Side to side: 5-mm enterotomies are made with the Bovie on each segment of the resected bowel 5 to 10 cm back from the primary transection site. One prong of the GIA stapler is then advanced through each enterotomy and the stapler is then fired. The TA stapler is then applied to close the defect transversely or longitudinally, whichever narrows the lumen least.
Low rectal anastomosis is often performed after a rectosigmoid resection. It is important to consider placing a diverting loop colostomy or loop ileostomy to protect the anastomosis and allow for healing. The anastomosis should preferably be performed out of the irradiated field. The largest staple cartridge available and accommodated by the patient should be used. If a very low anastomosis is performed, consider construction of a J pouch to increase reservoir capacity and to decrease tenesmus.

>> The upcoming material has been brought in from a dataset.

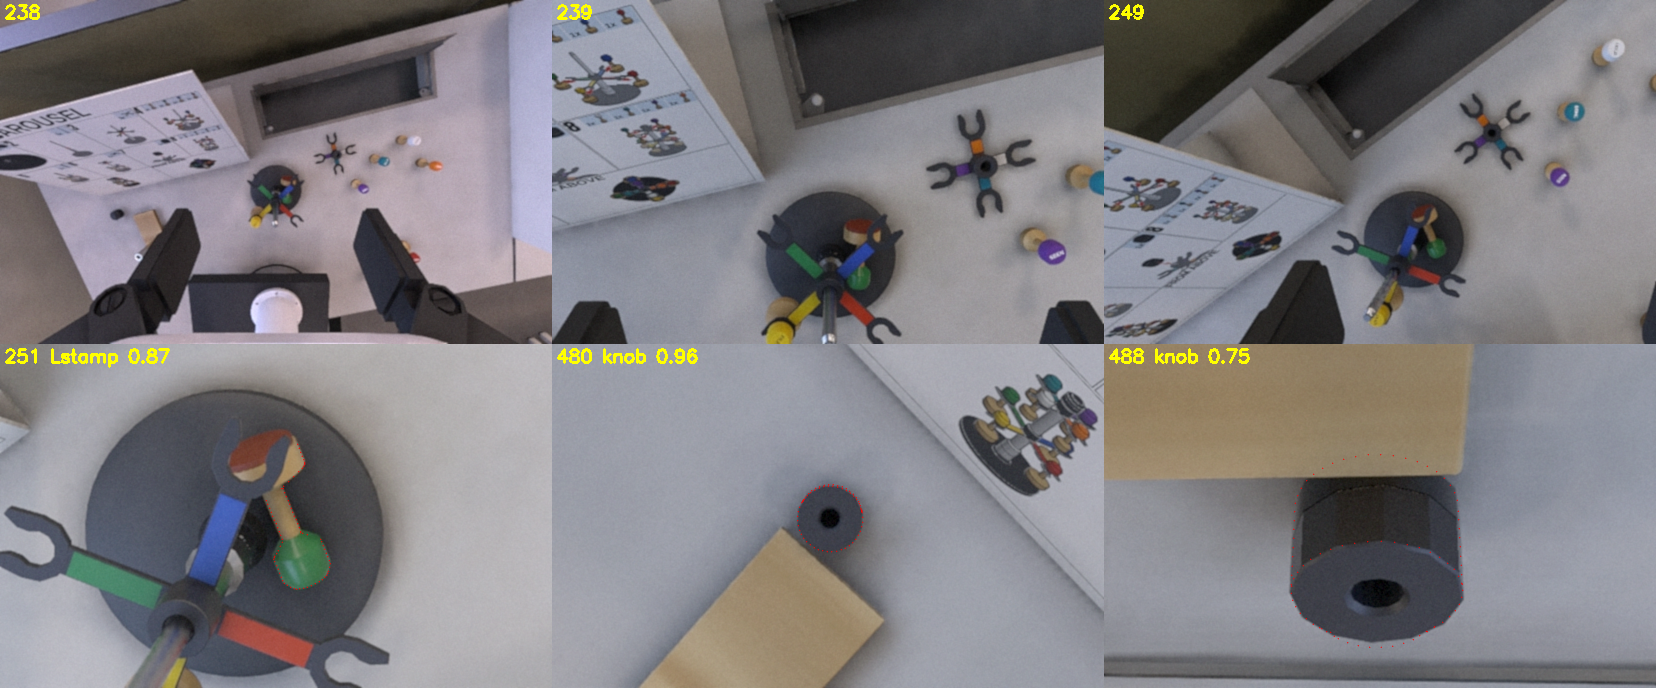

If fistula is present, consider excision of fistulous tract, pelvic rest × 6 weeks, fistulogram after healing and before takedown of diverting ileostomy or secondary reanastomosis.
Anastomotic leaks complicate bowel surgery in 0% to 30%. Rectal anastomosis has a higher complication rate of about 6%.
Requirements for a good anastomosis include the following: an adequate lumen of at least 2 to 3 cm, the anastomosis be tension free, there be adequate vascular supply from the mesentery with evidence of bleeding (viability) of the cut edges, and the presence of peristalsis.
Watershed areas of the bowel include the ileocecal junction/terminal ileum, the splenic flexure of colon (Griffith’s point), and the rectosigmoid flexure (Sudeck’s point).
• Meckel’s diverticulum represents persistence of the vitelline yolk sac. It is present in 2% of people. It is twice as common in men as women. It is usually located within 2 feet of the ileocecal valve. It should be removed when found, due to the presence of ectopic gastric tissue in 2% of patients, that is, Zollinger–Ellison syndrome.
URINARY DIVERSION: STENTS, CONDUITS, AND BLADDER RECONSTRUCTIONS
• Ureteral stents should be placed in most ureteral injury cases. They can be placed via retrograde cystoscopy, retrograde cystotomy, ureterotomy, or antegrade through a percutaneous nephrostomy. A 6 French double pigtail stent or a pediatric feeding tube can be placed. These should be changed every 3 to 6 months. They can often be removed 2 to 6 weeks after surgery via cystoscopy.